1210. As to wisdom, he adds that youths do not believe, i.e., grasp, although they mouth, things pertaining to wisdom or metaphysics. But the nature of mathematics is not obscure to them because mathematical proofs concern sensibly conceivable objects while things pertaining to wisdom are purely rational. Youths can easily understand whatever falls under imagination, but they do not grasp things exceeding sense and imagination; for their minds are not trained to such considerations both because of the shortness of their lives and the many physical changes they are undergoing.
1211. Therefore, the proper order of learning is that boys first be instructed in things pertaining to logic because logic teaches the method of the whole of philosophy. Next, they should be instructed in mathematics, which does not need experience and does not exceed the imagination. Third, in natural sciences, which, even though not exceeding sense and imagination, nevertheless require experience. Fourth, in the moral sciences, which require experience and a soul free from passions, as was noted in the first book (38-40). Fifth, in the sapiential and divine sciences, which exceed imagination and require a sharp mind.
1212. He gives the second reason at “Moreover” [B, i, b]. It was said (1164) that the work of prudence is to deliberate well. But in deliberating a twofold error can happen. One concerns the universal, e.g., whether it is true that all sluggish waters are unhealthy. The other concerns the particular, e.g., whether this water is sluggish. Therefore, prudence must give direction in regard to both universals and particulars.
1213. Then [B, 2], at “It is plain that prudence,” he compares prudence with the things mentioned above: first, with science [B, 2, a] and next, with understanding at “They (science and prudence) etc.” [B, 2, b]. He says first, it is evident from the premises that prudence is not science, for science has to do with universals, as was stated before (1145-1175). But prudence deals with a singular ultimate, viz., the particular, since it is of the nature of the practicable to be particular. So it is clear that prudence is not science.

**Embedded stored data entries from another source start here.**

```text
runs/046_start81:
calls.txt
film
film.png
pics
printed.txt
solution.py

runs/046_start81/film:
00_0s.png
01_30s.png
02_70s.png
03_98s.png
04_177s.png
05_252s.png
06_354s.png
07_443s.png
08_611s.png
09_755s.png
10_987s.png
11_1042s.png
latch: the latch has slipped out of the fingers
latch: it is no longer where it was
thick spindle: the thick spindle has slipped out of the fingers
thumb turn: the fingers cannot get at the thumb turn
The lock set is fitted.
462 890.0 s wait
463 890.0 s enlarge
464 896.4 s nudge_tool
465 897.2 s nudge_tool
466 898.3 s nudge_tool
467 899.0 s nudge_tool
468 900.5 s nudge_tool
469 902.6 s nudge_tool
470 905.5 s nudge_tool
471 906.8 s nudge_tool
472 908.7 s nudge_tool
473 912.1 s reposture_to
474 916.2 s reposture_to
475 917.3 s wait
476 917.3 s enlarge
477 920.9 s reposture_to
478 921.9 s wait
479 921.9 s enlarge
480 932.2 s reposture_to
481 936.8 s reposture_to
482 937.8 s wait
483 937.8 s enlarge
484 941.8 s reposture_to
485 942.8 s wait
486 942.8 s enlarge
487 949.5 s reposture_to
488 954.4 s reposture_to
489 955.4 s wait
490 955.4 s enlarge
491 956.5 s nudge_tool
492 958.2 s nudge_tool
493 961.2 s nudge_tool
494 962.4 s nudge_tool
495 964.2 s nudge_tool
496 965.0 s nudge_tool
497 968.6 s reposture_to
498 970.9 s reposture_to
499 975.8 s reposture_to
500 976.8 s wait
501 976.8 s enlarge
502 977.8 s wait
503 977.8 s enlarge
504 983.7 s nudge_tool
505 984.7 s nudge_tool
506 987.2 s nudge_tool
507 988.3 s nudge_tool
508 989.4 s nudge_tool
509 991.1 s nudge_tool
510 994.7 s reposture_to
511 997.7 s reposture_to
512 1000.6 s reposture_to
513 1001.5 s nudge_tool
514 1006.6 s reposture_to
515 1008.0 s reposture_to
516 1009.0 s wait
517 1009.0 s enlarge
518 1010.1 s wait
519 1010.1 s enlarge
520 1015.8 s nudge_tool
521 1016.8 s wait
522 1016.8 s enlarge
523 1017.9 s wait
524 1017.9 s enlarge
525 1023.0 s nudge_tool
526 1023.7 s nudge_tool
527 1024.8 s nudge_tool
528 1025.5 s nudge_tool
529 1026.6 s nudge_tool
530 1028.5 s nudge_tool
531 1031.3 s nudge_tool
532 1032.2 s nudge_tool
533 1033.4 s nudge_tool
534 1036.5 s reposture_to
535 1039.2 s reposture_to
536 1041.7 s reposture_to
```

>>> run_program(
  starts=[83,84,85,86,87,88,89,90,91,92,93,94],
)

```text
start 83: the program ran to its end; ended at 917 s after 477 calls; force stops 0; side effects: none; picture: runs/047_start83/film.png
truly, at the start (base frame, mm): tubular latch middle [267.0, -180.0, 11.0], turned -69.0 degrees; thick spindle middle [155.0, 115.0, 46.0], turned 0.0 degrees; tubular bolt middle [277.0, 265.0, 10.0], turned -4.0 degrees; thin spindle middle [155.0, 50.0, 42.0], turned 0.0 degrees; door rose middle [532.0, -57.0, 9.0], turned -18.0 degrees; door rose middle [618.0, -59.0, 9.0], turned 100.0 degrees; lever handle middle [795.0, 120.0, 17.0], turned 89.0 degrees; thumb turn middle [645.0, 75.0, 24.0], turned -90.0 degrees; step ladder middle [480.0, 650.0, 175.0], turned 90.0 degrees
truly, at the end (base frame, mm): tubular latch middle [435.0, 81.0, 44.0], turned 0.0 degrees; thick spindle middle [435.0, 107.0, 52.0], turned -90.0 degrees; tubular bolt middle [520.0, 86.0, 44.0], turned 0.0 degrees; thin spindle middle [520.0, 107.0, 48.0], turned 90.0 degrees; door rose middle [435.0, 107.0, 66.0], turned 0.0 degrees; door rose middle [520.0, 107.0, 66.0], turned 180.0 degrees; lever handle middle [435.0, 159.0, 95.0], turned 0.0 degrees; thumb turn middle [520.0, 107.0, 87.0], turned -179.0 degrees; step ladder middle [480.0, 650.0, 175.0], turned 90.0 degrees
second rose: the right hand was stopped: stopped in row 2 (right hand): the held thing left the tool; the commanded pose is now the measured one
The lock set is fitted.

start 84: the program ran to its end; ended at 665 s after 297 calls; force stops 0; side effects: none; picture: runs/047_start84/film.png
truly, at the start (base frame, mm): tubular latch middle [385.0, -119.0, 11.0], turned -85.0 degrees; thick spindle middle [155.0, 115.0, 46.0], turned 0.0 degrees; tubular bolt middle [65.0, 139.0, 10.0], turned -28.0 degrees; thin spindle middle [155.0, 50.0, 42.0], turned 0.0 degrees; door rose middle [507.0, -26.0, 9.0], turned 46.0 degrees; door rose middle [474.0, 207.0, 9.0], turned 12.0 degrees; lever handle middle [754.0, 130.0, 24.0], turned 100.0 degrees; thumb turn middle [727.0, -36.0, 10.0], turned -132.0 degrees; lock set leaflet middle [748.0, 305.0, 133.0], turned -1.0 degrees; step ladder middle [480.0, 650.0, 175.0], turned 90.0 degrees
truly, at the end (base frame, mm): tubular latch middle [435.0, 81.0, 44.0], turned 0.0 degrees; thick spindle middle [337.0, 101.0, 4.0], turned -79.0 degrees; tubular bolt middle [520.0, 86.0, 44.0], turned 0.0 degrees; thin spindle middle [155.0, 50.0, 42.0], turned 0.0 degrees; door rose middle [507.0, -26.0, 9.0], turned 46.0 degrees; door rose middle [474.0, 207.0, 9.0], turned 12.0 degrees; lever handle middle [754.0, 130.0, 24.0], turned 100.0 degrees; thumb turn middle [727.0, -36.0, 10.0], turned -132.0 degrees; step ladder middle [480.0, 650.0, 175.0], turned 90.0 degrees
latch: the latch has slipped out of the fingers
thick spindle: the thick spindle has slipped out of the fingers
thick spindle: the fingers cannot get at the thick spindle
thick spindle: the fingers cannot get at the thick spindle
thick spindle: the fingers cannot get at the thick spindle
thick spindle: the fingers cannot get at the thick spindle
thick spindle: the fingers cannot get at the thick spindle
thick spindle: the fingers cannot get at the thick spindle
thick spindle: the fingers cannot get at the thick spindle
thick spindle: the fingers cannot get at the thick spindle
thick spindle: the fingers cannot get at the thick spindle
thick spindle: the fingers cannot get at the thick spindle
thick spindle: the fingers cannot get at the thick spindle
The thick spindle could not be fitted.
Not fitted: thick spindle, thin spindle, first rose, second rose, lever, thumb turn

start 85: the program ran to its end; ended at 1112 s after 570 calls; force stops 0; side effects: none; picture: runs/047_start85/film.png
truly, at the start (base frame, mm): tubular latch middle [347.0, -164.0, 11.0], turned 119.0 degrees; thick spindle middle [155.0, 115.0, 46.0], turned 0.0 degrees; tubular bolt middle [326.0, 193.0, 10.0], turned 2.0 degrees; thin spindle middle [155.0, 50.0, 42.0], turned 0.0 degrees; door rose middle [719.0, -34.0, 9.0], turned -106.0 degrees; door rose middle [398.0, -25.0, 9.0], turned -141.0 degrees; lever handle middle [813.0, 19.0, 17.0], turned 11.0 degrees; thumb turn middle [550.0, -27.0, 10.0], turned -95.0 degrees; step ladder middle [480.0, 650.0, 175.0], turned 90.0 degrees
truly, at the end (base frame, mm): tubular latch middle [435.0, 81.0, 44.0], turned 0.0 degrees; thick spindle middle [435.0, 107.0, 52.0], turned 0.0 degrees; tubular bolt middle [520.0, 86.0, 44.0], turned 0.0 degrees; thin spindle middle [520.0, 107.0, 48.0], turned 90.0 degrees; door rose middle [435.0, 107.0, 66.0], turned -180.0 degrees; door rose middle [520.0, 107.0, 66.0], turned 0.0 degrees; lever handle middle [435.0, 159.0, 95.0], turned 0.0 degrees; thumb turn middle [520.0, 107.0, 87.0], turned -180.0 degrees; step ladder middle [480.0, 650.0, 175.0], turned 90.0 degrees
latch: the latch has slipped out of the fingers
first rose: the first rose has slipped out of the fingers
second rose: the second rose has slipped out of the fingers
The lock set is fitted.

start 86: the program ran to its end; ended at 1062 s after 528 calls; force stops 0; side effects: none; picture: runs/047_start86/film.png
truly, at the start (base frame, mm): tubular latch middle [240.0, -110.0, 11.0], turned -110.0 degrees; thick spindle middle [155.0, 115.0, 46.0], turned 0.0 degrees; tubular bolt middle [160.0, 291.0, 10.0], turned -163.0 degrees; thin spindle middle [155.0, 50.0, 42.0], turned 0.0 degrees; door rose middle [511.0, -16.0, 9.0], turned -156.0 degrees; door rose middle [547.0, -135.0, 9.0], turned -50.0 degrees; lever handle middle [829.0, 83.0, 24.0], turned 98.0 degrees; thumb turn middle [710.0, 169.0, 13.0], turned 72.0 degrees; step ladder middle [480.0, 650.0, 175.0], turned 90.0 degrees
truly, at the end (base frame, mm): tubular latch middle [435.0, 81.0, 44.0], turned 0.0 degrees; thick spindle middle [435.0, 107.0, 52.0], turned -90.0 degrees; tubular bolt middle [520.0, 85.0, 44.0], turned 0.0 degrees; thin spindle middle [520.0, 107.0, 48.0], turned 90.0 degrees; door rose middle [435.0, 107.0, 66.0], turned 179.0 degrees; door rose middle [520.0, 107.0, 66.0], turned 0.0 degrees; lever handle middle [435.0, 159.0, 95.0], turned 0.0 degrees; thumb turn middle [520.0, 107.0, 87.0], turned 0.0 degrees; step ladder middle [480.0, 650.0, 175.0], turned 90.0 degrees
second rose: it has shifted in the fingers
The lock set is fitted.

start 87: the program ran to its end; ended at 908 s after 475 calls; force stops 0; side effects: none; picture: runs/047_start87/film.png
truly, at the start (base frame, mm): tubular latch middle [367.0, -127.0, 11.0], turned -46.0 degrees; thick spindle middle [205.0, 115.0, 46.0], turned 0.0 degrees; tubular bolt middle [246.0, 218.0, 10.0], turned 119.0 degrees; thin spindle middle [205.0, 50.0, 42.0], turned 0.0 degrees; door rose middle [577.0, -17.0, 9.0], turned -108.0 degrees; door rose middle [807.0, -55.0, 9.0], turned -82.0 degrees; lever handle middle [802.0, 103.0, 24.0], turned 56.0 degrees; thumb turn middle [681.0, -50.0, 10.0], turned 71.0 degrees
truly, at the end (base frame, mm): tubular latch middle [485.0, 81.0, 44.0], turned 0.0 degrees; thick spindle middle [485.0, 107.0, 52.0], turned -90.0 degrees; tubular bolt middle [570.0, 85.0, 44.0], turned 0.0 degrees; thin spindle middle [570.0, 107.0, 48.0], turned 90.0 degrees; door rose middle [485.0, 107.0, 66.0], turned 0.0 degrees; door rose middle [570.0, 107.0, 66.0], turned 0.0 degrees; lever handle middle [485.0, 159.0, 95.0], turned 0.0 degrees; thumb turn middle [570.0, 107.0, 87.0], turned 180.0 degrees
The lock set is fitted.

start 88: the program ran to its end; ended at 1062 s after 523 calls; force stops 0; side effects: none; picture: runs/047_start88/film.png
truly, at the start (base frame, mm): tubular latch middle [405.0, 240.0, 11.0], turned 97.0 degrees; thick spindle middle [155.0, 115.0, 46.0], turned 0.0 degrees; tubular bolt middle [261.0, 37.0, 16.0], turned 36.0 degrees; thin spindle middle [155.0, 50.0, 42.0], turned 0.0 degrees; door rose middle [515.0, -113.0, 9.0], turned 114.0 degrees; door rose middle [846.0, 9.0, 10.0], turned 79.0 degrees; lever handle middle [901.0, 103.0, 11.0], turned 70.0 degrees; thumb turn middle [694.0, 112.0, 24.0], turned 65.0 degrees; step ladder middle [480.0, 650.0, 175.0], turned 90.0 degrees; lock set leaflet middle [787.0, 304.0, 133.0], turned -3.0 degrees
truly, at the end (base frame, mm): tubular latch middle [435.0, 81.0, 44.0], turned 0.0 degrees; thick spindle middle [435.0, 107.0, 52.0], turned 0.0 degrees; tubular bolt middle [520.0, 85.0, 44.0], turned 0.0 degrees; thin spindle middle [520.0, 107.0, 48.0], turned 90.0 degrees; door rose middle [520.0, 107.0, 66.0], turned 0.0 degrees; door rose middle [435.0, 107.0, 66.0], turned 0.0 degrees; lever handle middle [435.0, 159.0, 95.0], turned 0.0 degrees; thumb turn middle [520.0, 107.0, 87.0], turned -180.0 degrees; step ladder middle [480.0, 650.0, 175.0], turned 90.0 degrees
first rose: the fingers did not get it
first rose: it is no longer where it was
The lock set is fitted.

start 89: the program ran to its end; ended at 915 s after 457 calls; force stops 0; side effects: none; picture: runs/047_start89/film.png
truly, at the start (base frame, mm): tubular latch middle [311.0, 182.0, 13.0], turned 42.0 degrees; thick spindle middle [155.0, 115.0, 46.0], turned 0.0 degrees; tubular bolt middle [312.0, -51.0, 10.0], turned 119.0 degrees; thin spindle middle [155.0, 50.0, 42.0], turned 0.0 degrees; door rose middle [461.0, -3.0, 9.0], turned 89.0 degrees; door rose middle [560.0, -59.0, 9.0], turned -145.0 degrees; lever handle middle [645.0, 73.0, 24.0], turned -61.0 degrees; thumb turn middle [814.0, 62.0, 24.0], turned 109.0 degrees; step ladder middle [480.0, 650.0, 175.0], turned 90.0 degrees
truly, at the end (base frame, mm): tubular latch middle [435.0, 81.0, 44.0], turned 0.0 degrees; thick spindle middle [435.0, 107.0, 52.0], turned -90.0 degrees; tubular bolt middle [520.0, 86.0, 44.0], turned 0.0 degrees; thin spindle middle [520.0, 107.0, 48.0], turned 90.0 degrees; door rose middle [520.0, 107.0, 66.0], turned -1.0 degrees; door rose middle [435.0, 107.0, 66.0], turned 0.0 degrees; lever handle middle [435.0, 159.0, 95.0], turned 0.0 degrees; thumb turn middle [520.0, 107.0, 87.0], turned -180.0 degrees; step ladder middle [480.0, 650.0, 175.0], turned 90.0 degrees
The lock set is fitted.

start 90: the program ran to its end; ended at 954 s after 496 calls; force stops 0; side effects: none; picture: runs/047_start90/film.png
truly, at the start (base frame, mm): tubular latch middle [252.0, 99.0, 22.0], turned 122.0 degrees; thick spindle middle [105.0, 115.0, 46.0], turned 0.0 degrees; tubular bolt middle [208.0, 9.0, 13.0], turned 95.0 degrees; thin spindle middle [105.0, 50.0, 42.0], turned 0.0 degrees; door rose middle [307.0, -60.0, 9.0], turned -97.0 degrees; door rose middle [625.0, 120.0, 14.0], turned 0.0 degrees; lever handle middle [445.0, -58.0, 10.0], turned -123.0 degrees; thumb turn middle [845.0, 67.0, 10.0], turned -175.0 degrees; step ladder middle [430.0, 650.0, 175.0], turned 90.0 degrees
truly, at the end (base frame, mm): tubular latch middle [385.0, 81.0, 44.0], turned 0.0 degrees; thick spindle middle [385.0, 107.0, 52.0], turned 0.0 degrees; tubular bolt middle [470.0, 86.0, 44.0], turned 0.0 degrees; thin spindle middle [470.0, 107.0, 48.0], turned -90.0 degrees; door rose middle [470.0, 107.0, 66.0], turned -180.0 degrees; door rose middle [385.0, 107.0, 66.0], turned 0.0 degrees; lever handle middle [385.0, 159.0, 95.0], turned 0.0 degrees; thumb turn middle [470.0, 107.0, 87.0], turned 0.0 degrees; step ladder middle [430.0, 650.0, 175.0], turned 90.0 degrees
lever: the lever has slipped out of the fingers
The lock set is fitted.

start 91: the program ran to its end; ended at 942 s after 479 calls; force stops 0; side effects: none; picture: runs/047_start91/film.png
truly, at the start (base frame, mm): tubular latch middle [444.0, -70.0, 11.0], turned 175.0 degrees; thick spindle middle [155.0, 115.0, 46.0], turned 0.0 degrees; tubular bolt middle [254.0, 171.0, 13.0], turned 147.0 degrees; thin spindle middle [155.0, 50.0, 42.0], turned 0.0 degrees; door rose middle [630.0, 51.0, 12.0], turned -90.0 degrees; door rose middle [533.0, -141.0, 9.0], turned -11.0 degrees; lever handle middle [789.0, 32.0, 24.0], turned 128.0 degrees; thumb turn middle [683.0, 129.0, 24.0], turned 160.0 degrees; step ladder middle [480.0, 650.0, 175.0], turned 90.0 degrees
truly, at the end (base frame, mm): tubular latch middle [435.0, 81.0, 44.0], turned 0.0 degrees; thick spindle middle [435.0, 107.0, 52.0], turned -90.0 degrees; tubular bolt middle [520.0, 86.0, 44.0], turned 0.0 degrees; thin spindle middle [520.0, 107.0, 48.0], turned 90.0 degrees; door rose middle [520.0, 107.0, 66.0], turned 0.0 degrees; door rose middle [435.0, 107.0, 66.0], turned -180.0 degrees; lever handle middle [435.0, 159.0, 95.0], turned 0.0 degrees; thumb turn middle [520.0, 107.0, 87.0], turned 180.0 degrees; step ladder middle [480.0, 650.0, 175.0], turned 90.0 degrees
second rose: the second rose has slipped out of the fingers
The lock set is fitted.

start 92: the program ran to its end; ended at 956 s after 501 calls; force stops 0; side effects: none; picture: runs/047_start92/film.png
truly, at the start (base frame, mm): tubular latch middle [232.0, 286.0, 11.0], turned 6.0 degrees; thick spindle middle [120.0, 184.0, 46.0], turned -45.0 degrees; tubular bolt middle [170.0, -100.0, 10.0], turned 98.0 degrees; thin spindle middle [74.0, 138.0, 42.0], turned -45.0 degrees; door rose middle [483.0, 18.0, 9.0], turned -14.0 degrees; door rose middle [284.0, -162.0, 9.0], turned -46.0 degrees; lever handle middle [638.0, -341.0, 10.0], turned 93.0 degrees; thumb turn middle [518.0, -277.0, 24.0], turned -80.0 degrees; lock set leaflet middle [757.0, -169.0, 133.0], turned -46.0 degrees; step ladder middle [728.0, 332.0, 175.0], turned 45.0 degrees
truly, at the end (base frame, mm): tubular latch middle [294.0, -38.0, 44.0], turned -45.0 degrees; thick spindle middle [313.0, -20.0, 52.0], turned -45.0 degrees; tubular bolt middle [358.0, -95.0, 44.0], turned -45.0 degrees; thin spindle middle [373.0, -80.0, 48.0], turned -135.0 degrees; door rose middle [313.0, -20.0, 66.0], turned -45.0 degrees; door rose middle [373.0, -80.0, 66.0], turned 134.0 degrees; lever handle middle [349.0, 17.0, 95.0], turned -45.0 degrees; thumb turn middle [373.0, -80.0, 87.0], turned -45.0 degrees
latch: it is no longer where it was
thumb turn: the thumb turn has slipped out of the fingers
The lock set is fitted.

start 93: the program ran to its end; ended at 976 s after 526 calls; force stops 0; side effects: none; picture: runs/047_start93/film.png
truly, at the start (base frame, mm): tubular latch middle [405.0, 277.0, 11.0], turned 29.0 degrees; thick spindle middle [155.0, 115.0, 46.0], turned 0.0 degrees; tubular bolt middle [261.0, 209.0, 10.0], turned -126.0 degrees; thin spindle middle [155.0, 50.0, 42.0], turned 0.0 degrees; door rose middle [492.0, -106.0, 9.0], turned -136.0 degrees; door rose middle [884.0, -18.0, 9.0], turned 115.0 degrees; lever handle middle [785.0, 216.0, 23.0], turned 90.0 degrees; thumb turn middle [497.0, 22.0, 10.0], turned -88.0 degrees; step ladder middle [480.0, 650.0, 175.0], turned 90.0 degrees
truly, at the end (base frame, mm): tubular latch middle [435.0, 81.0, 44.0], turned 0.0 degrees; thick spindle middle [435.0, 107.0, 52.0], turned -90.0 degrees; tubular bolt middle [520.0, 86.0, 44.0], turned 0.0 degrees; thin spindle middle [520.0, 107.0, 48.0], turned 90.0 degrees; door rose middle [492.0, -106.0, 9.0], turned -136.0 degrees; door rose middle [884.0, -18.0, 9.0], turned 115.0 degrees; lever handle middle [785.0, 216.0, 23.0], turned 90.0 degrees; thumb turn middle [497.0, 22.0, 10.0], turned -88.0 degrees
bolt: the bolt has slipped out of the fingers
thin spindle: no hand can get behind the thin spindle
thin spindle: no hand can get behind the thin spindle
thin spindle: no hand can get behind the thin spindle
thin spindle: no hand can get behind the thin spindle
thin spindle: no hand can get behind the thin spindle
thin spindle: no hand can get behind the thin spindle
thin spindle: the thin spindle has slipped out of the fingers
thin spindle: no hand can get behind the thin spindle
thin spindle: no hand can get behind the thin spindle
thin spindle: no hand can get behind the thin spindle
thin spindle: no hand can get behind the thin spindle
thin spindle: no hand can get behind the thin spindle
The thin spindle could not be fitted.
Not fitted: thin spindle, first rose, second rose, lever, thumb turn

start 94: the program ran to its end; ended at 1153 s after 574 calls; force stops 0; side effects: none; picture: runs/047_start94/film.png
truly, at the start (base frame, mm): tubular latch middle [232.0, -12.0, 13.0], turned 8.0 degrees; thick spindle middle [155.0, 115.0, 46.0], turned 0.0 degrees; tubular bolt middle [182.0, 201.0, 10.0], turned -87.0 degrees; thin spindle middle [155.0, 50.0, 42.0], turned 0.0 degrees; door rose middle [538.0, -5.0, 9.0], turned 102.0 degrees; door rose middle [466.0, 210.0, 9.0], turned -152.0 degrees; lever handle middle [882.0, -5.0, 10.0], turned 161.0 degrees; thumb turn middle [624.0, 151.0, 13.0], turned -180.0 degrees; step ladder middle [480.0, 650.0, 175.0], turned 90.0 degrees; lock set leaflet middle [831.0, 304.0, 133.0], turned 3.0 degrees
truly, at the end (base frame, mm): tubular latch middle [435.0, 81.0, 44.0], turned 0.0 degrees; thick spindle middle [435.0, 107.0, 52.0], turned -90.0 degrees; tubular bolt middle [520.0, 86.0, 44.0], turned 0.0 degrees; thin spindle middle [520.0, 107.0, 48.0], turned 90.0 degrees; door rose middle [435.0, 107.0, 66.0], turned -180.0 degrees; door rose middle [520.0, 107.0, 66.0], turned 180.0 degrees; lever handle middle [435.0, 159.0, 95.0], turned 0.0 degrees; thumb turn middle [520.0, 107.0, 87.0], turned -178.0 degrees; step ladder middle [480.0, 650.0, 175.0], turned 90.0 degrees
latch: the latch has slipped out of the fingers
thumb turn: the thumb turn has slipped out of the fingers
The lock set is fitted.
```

1214. Next [B, 2, b], at “They (science and prudence),” he compares prudence with understanding. First [B, 2, b, i] he shows the agreement. Second [B, 2, b, ii], at “But inquiry and deliberation,” he shows the difference. He says first that both science and prudence are receptive of, or in contact with (according to another text), understanding, i.e., have some agreement with it as a habit of principles. It was previously pointed out (1175-1179) that understanding concerns certain principles or ultimates, that is, indemonstrable principles for which there is no proof, because they cannot be established by reason but immediately become known by themselves. But prudence is concerned with an ultimate, i.e., a singular practicable that must be taken as a principle in things to be done. Yet there is no scientific knowledge of the singular ultimate, for it is not proved by reason; there is, though, sensitive knowledge of it because this ultimate is perceived by one of the senses. However, it is not apprehended by that sense which perceives the species of proper sensibles (for instance, color, sound, and so on—this is the proper sense) but by the inner sense which perceives things sensibly conceivable. Similarly, in mathematics we know the exterior triangle, or the triangle conceived as singular, because there we also conform to a sensibly conceivable singular, as in the natural sciences we conform to a sensible singular.
1215. Prudence, which perfects particular reason rightly to judge singular practicable relations, pertains rather to this, i.e., the inner sense. Hence even dumb animals who are endowed with an excellent natural estimative power are said to be prudent. But that sense which is concerned with proper sensibles has a certain other perfecting quality, viz., a skill in discerning shades of color or taste and the like. So prudence agrees with understanding in this that it deals with an ultimate.
1216 . Then [B, 2, b, ii], at “But inquiry and deliberation,” he shows the difference between prudence and understanding. Understanding is not given to inquiring, but prudence is, because it is deliberative. To deliberate and to inquire differ as proper and common, for deliberation is a kind of inquiry—as was said in the third book (473, 476, 482).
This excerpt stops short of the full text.